Todd Roy couldn’t help but compare, thinking back to the Conestoga River Club’s first volunteer meeting when, he says, only three people came together to discuss the newly formed kayaking group.
Less than two years later, a similar meeting, held this month in the city of Lancaster, drew 10 times as many people.
“It’s just exponential growth,” said Roy, the club’s founder and president, speaking both of its membership and its mission. “I struggled to make sure we didn’t just become a kayak club.”
Now, the club’s 2022 plan could help Lancaster County meet state and federal waterway cleanup goals, with club members collecting trash and litter from waterways and providing volunteer labor for collection and analysis of water samples. This is in addition to recreational floats and other excursions, as well as the club’s goal of starting a stewardship program at river access points.
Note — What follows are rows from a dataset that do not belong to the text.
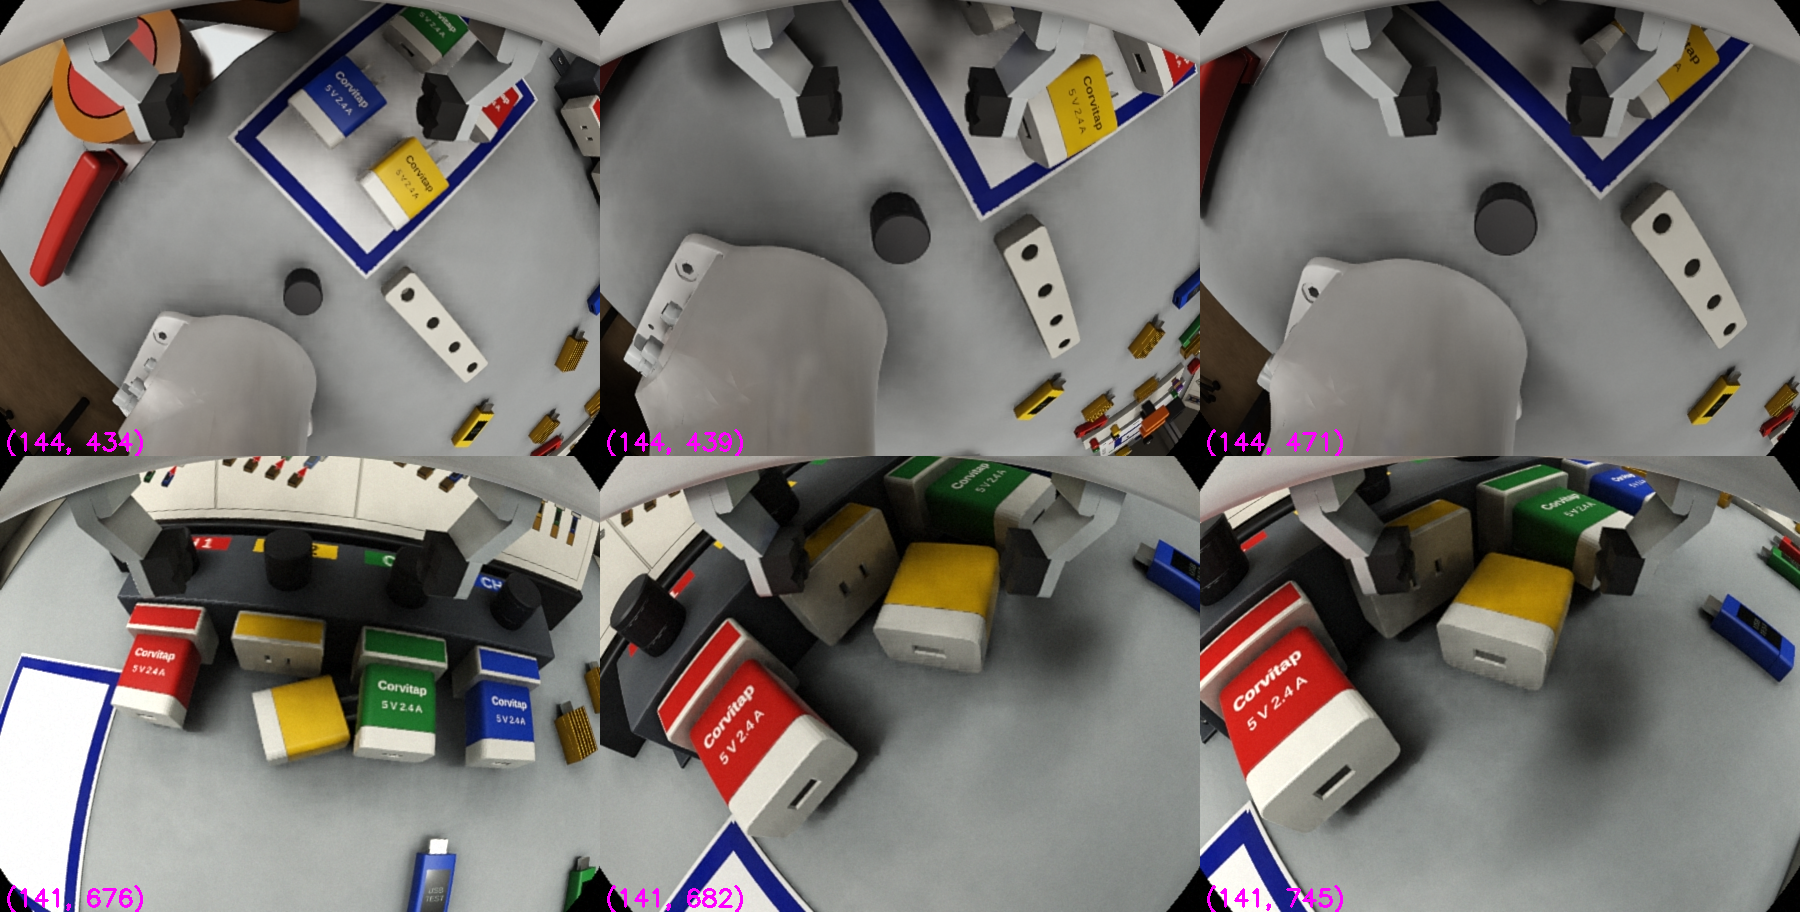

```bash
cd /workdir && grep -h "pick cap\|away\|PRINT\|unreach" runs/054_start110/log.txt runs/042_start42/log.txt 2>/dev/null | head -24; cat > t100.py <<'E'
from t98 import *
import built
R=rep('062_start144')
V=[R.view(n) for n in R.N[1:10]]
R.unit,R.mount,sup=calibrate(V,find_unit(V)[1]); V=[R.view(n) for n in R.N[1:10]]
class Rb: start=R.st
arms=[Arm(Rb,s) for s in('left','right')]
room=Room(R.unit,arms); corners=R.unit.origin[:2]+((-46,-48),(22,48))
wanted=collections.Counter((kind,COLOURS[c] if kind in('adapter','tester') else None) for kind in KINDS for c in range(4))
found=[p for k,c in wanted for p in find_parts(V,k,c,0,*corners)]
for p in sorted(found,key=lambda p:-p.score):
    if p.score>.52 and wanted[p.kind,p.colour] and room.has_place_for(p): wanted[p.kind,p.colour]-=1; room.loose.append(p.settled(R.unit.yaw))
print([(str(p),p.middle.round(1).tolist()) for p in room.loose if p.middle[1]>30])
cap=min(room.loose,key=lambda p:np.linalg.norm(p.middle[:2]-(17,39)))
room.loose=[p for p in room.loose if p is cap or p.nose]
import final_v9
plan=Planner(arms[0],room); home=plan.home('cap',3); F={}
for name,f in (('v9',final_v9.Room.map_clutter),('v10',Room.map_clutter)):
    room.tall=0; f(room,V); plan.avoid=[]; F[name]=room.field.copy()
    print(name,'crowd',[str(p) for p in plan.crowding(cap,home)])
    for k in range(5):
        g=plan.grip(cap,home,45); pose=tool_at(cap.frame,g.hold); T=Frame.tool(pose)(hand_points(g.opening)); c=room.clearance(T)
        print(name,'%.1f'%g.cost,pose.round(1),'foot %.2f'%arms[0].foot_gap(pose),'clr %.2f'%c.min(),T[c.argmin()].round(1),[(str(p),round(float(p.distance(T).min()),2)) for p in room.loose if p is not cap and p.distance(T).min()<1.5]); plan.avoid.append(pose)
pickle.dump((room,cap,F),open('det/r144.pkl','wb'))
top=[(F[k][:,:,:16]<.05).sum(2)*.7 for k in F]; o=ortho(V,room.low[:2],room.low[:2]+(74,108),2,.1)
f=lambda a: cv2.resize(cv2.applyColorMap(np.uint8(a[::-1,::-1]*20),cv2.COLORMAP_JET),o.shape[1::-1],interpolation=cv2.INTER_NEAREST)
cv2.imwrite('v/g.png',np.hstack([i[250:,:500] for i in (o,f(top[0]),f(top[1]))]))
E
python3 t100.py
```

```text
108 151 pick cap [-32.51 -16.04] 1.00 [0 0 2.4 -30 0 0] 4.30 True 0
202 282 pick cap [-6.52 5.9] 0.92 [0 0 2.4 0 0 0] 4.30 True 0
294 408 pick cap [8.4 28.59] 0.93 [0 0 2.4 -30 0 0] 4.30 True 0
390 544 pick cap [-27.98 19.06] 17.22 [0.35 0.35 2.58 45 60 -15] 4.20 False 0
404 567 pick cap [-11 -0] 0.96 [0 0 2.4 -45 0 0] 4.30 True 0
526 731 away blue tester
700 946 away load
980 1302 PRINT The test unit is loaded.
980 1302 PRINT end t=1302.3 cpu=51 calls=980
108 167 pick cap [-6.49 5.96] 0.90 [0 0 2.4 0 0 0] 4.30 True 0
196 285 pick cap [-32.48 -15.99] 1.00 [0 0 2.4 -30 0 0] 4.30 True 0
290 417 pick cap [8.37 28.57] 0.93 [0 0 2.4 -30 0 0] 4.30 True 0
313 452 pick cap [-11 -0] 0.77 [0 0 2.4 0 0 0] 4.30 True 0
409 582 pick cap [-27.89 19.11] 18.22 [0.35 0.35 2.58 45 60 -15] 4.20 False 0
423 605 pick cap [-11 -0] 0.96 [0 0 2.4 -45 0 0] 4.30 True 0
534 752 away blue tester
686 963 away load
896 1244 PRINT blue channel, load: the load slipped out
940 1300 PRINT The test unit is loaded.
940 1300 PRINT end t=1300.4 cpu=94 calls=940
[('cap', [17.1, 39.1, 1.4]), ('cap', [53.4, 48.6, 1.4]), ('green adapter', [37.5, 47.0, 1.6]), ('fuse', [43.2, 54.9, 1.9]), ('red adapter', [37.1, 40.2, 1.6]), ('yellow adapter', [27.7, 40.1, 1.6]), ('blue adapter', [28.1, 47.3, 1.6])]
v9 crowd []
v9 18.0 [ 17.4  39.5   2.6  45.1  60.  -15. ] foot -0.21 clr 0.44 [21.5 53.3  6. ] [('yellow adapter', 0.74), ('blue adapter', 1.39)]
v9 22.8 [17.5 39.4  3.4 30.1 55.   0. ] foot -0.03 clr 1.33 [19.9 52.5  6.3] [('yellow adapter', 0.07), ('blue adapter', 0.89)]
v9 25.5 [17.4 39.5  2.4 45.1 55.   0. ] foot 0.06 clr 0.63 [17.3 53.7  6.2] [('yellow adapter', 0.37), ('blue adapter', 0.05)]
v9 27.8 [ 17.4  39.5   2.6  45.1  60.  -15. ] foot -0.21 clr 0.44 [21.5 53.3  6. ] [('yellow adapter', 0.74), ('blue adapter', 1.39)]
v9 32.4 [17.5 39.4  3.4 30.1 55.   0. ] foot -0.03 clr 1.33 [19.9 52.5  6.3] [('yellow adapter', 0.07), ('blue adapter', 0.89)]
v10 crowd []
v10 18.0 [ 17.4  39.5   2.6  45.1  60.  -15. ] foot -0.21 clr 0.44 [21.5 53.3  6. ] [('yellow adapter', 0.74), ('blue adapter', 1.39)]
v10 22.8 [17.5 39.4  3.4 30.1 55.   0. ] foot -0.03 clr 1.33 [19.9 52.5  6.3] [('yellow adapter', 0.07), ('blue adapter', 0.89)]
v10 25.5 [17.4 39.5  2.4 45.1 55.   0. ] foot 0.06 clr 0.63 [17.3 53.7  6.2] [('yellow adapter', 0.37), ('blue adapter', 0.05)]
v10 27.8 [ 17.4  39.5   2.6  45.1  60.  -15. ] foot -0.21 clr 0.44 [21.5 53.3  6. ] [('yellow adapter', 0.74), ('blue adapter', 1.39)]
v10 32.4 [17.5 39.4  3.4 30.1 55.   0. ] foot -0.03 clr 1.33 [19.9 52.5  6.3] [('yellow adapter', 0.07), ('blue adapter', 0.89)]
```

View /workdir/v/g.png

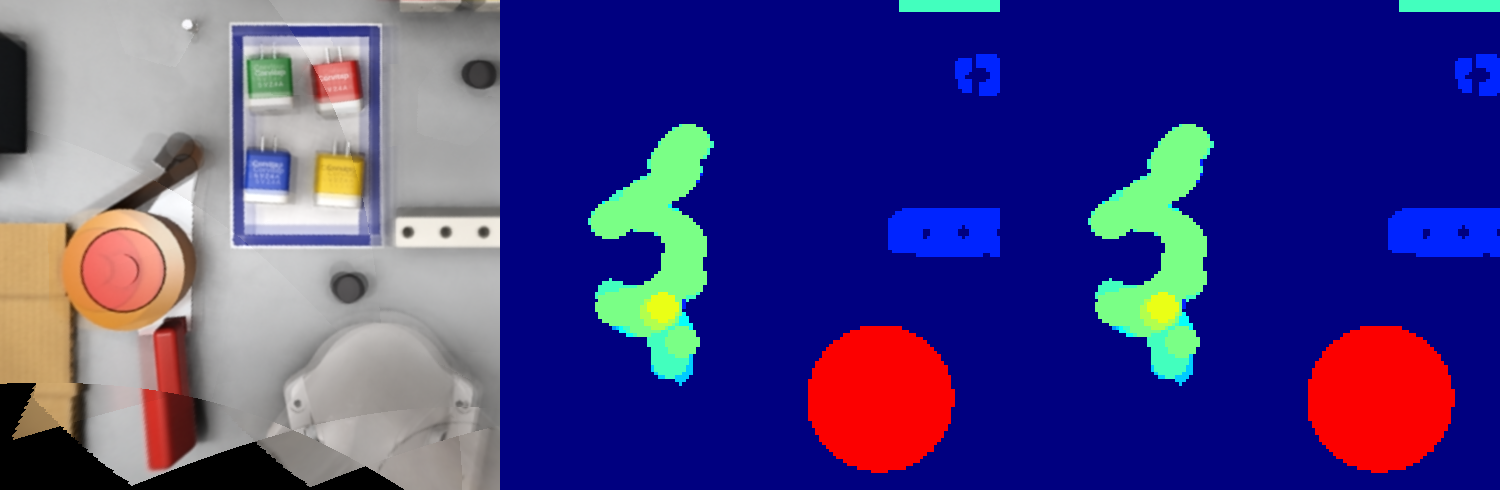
Roy said he hopes all of these activities will serve current users of the river — kayakers, anglers, boaters and others — while welcoming interested newcomers, including underserved communities.
“The river belongs to all of us,” he said. “It has no particular flavor.”
The goal, Roy said, is to ensure this remains true for generations, so in 2022 club members are aiming to hold at least seven official cleanups on the river, which flows more than 60 miles before join the Susquehanna River at Safe Harbor.
The first of these cleanups, he said, will take place over Earth Day weekend (April 22-24) at Windolph Landing Park in Lancaster Township, where last year volunteers collected two lorries of waste. This included over two dozen tires.
In another cleanup last summer, club members worked with tow truck operators to remove a commercial dumpster from the waterway.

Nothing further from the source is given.